Cordelia me llamó un martes por la mañana con una voz que nunca antes le había oído usar, un tono tan bajo que me indicó que me sentara antes de decir nada más.
«Norwood estuvo casado antes que usted», dijo. «Brevemente, hace nueve años. No sé por qué nunca salió a relucir, pero es información pública si sabe dónde buscar. Y terminó rápido. Dieciocho meses. No tuvo hijos propios, pero su esposa de entonces tenía una hija de una relación anterior. Tenía diecinueve años cuando terminó el matrimonio».

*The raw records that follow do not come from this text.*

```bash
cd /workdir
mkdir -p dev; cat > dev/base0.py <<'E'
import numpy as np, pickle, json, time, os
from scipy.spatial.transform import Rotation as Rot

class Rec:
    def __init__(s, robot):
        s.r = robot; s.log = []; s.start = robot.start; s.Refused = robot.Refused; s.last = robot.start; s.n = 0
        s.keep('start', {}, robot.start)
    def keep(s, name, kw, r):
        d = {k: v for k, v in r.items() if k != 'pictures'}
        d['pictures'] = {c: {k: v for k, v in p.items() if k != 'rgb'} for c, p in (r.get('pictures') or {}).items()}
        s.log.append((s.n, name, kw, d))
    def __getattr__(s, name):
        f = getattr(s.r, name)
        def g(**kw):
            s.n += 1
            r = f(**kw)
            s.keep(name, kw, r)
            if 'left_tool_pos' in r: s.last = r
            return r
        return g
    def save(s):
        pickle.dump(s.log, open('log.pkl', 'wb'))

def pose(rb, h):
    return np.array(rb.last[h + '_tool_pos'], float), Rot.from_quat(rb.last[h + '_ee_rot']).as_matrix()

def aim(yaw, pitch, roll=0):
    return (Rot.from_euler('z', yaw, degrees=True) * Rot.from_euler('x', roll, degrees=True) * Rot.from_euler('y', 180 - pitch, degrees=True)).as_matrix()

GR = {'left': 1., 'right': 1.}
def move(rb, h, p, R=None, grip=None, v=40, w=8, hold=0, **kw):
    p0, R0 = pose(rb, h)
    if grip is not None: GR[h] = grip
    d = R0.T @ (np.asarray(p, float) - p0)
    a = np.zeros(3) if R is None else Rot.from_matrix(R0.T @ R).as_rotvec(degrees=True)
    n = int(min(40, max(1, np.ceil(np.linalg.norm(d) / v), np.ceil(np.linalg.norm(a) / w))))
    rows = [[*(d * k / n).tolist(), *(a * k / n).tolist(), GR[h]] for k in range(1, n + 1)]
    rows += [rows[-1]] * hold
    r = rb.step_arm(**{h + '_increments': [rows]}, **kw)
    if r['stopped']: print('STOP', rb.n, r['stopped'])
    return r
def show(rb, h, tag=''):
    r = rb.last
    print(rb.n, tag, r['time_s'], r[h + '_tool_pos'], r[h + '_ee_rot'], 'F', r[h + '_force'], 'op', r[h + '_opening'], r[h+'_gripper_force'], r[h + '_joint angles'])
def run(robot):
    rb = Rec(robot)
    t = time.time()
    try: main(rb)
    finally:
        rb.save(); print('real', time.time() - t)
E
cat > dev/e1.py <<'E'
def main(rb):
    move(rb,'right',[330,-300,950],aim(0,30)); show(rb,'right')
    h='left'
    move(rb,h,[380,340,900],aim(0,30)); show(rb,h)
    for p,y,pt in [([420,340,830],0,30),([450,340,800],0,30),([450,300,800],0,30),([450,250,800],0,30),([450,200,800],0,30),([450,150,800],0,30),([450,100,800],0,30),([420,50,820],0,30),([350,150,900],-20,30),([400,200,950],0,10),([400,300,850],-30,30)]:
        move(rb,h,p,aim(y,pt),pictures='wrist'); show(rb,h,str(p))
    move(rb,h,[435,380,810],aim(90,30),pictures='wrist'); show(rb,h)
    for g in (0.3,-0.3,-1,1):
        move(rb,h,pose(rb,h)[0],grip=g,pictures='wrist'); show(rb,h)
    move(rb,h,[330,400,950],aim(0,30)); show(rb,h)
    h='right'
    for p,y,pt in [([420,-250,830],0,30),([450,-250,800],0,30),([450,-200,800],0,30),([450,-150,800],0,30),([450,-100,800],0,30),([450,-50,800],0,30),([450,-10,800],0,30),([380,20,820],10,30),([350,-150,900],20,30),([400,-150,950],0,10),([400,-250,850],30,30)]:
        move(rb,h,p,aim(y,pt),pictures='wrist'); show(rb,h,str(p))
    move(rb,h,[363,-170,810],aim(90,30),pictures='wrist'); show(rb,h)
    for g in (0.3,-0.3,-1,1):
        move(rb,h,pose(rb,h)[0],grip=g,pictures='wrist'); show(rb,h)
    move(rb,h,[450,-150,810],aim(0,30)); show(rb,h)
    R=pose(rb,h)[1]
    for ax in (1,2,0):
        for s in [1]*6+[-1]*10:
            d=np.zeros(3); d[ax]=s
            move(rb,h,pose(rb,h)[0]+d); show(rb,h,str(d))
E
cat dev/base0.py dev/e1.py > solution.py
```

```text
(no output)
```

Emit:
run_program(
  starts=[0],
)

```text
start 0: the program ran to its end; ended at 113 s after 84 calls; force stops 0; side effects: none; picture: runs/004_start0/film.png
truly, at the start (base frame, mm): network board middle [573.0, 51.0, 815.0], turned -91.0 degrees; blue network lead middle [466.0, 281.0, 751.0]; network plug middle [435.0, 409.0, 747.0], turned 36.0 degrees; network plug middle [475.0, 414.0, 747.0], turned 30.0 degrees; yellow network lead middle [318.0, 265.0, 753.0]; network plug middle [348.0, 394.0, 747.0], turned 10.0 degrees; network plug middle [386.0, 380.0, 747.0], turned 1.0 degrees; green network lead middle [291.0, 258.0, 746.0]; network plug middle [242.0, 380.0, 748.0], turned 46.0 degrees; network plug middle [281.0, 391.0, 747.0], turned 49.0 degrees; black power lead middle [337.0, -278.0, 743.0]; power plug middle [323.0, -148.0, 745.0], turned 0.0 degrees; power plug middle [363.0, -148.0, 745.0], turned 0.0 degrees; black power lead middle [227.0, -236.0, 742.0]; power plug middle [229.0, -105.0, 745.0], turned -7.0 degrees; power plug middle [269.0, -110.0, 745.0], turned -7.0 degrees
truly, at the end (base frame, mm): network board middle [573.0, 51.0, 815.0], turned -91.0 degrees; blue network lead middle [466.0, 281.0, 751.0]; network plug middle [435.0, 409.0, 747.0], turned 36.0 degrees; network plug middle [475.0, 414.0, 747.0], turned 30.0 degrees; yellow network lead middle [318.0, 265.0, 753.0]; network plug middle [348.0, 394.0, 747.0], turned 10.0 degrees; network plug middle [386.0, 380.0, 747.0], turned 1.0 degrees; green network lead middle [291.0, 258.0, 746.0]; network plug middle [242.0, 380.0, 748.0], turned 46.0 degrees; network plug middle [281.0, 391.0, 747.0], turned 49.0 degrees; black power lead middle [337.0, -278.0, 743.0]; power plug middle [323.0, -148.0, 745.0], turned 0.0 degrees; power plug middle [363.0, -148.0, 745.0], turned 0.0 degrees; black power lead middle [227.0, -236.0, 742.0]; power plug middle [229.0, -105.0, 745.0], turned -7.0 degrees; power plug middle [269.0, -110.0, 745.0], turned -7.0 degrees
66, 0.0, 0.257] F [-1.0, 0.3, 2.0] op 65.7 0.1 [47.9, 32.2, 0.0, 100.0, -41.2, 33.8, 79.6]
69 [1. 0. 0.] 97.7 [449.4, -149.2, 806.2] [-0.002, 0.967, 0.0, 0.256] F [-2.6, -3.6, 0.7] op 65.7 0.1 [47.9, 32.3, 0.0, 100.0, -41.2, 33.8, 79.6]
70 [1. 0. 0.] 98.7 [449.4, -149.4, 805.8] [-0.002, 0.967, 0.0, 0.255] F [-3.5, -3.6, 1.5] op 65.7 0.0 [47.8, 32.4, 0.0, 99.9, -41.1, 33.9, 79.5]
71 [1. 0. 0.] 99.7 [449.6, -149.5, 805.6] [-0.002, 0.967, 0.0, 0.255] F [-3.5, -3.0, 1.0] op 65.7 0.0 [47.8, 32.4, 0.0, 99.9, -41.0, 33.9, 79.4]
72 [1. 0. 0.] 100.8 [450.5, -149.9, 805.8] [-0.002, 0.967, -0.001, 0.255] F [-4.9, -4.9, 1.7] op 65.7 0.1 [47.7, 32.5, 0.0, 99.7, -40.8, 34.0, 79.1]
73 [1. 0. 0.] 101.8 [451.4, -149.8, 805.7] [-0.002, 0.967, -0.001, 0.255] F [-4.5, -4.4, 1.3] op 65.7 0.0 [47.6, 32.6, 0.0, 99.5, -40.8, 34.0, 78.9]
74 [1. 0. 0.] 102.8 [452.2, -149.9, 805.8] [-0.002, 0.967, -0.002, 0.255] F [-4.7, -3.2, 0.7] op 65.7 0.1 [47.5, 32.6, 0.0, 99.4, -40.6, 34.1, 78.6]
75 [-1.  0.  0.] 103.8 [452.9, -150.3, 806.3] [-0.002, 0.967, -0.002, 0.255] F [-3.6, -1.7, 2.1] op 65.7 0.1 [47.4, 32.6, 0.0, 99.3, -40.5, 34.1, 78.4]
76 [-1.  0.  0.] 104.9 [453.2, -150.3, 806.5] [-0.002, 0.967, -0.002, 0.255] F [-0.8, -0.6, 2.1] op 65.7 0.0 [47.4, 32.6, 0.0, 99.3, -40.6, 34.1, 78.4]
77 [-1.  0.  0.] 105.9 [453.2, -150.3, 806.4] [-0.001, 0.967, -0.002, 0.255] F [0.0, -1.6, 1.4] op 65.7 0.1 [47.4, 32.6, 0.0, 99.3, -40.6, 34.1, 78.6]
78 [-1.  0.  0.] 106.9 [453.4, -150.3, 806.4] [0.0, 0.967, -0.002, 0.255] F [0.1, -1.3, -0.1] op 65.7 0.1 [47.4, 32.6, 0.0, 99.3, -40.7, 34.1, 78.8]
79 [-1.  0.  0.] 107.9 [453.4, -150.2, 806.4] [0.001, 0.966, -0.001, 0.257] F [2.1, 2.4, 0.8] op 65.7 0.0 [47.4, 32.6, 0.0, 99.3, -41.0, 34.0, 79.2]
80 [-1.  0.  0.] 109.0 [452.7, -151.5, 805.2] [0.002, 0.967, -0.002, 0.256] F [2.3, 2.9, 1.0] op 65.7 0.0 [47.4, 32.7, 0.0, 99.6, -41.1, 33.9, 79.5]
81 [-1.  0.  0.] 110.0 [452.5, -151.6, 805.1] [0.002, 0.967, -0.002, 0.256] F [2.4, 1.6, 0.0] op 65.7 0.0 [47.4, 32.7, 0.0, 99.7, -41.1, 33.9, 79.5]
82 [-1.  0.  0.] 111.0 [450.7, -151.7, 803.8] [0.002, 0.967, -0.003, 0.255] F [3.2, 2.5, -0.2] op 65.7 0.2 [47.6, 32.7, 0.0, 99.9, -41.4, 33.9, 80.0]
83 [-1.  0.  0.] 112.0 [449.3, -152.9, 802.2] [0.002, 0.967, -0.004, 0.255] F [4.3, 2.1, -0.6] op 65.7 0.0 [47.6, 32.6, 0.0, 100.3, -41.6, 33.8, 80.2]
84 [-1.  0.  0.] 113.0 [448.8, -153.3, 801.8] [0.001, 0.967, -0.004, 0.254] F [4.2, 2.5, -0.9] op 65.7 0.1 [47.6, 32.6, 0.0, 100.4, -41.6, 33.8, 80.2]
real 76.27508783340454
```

Sentí que el suelo se inclinaba ligeramente bajo una silla que no se había movido.
"¿Qué pasó?"
“No hay ninguna demanda registrada. Ningún caso penal. Solo un acuerdo privado presentado bajo secreto de sumario y un nombre que aparece una sola vez en un antiguo expediente civil antes de desaparecer tras un acuerdo de confidencialidad.”
Cordelia hizo una pausa.
“Encontré a la exesposa. No a la hija directamente. A la madre. La contacté ayer y me colgó dos veces antes incluso de saber quién era yo.”
Entendí esa reacción mejor que probablemente Cordelia.
Una mujer no cuelga dos veces el teléfono a un desconocido a menos que aquello por lo que pregunta todavía tenga dientes.
Pasaron tres días más antes de que Cordelia volviera a llamar para decir algo.
La mujer se llamaba Patrice, y cuando finalmente accedió a tener una conversación más larga, le dijo claramente a Cordelia que estaba aterrorizada.